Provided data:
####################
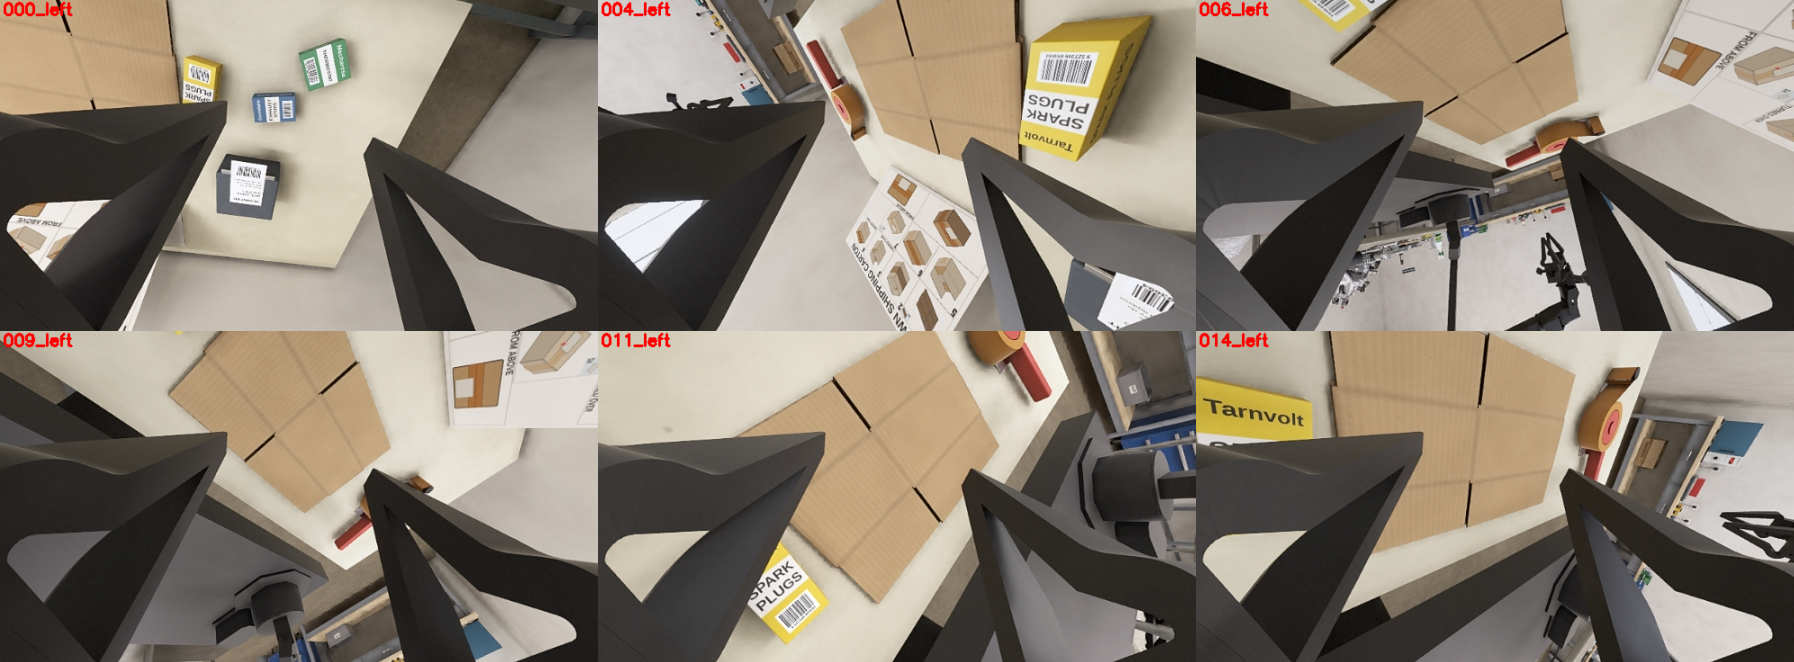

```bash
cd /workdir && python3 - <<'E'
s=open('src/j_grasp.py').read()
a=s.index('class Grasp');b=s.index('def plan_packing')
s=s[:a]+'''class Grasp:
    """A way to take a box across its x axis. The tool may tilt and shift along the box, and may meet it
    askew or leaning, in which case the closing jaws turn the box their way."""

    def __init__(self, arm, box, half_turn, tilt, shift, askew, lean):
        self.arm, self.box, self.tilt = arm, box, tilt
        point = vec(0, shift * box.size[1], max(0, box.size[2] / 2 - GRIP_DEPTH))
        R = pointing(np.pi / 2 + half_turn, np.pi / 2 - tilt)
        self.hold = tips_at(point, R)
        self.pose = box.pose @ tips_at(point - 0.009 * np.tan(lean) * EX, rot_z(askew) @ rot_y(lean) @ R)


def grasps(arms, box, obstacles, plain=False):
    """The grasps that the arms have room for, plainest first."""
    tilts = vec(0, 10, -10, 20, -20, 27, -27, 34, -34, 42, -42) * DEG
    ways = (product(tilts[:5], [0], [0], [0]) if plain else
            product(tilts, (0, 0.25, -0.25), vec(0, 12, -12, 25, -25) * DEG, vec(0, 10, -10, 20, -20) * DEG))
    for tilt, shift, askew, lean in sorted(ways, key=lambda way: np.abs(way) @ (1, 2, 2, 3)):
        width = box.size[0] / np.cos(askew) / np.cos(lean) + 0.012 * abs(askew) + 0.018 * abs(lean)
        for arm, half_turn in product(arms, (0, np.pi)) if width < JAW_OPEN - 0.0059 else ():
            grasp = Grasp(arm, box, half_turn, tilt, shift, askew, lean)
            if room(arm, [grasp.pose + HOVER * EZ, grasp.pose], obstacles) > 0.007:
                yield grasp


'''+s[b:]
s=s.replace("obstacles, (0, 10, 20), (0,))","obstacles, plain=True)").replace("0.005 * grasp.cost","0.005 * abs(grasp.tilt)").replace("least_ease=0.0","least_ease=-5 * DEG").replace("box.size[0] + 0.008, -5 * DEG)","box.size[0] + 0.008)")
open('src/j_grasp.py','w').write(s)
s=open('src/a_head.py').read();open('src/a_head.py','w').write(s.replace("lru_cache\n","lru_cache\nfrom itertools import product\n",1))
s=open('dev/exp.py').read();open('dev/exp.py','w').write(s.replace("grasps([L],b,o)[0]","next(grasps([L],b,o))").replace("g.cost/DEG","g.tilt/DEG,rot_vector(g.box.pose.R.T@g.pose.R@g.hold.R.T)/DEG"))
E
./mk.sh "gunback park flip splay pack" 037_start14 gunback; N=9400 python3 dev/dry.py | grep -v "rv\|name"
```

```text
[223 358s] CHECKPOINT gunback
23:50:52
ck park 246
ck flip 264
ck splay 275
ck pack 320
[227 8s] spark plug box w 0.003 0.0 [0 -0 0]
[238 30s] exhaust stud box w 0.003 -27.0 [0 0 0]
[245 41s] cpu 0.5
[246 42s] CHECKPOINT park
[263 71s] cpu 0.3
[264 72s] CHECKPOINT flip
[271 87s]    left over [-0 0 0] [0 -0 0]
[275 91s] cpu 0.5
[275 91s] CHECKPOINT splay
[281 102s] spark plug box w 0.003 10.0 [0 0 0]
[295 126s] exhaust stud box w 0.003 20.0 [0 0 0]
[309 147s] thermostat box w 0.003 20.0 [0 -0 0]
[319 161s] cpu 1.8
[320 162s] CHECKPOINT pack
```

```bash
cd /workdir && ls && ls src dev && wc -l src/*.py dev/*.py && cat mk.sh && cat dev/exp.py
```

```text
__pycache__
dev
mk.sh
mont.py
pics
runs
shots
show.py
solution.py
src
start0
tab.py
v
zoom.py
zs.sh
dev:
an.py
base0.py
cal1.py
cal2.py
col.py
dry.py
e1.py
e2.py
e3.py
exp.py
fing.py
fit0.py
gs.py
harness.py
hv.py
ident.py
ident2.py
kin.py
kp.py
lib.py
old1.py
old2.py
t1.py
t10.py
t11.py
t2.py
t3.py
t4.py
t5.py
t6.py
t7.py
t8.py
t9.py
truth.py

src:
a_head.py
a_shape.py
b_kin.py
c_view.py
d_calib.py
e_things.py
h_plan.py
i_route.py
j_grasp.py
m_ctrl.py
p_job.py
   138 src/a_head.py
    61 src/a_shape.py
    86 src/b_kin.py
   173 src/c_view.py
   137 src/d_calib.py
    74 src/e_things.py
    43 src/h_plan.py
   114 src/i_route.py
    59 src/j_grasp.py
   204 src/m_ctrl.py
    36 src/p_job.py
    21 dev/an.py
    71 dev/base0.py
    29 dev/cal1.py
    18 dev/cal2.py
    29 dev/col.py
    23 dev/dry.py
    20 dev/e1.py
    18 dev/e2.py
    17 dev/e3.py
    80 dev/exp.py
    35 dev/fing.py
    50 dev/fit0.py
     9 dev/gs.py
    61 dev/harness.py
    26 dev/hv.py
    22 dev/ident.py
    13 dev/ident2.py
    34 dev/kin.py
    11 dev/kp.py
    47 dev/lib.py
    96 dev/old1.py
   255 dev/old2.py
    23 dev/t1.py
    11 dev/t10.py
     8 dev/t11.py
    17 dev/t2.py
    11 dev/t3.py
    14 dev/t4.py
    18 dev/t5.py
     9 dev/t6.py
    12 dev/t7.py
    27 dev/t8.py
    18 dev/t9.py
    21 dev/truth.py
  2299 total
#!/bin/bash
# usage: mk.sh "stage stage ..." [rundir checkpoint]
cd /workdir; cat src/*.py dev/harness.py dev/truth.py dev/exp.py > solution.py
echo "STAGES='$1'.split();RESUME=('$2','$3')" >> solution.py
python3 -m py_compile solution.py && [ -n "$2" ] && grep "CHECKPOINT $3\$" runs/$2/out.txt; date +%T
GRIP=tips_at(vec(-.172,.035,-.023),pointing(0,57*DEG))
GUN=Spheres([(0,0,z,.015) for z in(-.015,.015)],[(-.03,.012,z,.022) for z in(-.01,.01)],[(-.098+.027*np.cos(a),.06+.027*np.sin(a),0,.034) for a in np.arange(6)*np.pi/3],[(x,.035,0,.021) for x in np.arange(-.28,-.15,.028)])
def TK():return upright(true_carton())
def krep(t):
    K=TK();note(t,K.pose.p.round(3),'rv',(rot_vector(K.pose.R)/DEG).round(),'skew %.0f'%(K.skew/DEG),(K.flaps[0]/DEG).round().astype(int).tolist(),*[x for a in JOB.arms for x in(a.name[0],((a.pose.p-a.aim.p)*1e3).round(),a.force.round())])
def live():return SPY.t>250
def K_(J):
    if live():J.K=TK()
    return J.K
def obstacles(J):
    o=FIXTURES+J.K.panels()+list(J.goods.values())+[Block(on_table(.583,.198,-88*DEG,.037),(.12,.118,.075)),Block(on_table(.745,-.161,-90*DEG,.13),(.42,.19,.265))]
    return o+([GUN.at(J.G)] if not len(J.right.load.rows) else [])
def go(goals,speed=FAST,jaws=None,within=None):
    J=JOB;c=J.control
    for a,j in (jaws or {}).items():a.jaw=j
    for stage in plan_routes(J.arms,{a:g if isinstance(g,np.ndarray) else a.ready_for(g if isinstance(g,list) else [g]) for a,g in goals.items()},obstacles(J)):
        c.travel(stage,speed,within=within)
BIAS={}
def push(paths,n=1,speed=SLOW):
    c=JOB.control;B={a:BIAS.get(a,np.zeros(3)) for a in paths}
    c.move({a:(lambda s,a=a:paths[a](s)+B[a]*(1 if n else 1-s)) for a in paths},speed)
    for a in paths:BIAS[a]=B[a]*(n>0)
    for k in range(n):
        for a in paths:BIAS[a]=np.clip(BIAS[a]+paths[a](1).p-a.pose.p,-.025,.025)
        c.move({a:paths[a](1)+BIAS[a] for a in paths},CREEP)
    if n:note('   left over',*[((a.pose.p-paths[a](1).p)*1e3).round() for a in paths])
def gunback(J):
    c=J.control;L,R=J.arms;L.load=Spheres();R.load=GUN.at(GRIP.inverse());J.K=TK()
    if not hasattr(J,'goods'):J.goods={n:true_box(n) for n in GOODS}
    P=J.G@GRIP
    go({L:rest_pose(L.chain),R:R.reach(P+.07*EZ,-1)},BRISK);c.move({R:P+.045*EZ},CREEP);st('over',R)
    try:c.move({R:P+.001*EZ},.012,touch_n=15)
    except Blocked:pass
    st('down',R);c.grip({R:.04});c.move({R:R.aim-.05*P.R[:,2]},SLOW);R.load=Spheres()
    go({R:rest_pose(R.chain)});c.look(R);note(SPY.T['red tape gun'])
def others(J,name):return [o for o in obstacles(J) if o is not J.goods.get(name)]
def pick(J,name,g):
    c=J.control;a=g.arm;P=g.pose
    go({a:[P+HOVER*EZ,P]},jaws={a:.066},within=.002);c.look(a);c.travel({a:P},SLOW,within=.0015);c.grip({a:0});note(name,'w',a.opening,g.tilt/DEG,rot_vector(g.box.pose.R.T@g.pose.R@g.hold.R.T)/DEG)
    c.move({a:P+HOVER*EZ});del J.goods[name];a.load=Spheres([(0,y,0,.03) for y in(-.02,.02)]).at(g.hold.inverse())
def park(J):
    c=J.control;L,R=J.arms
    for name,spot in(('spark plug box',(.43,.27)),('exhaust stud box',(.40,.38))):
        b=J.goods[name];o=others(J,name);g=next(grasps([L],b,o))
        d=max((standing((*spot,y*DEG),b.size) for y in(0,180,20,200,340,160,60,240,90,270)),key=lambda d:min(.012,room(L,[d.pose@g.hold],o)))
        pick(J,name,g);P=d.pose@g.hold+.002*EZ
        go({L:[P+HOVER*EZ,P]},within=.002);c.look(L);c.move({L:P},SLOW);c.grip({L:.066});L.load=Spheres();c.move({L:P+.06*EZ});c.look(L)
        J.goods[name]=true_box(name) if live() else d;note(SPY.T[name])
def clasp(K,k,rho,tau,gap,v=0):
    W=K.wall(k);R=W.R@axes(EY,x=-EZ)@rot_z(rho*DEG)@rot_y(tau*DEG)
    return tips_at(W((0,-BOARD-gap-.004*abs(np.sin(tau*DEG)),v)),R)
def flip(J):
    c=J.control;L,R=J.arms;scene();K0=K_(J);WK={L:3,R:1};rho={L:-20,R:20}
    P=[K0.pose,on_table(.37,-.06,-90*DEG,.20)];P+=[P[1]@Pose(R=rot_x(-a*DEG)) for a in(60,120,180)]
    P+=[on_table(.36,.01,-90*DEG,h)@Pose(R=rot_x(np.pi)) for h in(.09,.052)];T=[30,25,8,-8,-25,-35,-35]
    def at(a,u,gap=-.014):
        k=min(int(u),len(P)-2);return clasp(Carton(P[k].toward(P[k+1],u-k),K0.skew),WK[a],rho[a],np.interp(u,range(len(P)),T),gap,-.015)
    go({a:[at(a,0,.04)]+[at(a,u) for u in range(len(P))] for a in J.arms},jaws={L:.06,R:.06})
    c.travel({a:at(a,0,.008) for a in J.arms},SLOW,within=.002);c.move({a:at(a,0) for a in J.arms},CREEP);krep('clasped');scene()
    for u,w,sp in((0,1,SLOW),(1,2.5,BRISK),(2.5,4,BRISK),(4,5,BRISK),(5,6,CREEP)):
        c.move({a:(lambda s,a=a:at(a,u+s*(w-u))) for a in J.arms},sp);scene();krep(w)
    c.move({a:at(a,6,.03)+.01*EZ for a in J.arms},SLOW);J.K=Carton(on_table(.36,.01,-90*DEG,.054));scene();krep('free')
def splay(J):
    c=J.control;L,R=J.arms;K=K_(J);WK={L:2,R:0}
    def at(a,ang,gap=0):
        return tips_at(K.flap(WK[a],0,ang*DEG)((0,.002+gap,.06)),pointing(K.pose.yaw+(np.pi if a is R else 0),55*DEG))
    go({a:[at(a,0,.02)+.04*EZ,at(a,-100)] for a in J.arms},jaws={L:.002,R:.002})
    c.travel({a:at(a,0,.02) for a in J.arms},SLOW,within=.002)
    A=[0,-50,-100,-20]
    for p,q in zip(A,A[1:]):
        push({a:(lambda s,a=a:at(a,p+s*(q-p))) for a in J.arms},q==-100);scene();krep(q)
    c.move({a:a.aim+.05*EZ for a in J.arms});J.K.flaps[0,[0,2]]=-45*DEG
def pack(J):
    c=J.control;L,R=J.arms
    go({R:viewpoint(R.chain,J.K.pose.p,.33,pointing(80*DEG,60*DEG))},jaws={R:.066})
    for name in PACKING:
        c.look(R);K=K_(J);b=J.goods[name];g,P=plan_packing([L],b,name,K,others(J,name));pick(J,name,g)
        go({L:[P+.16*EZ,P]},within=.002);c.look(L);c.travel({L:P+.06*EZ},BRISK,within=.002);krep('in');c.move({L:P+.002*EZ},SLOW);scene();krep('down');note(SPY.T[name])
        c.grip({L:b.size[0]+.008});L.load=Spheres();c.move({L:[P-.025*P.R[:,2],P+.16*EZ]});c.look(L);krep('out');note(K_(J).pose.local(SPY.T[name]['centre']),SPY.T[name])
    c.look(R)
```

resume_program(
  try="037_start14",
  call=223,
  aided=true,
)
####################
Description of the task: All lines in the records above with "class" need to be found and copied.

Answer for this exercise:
a=s.index('class Grasp');b=s.index('def plan_packing')
s=s[:a]+'''class Grasp:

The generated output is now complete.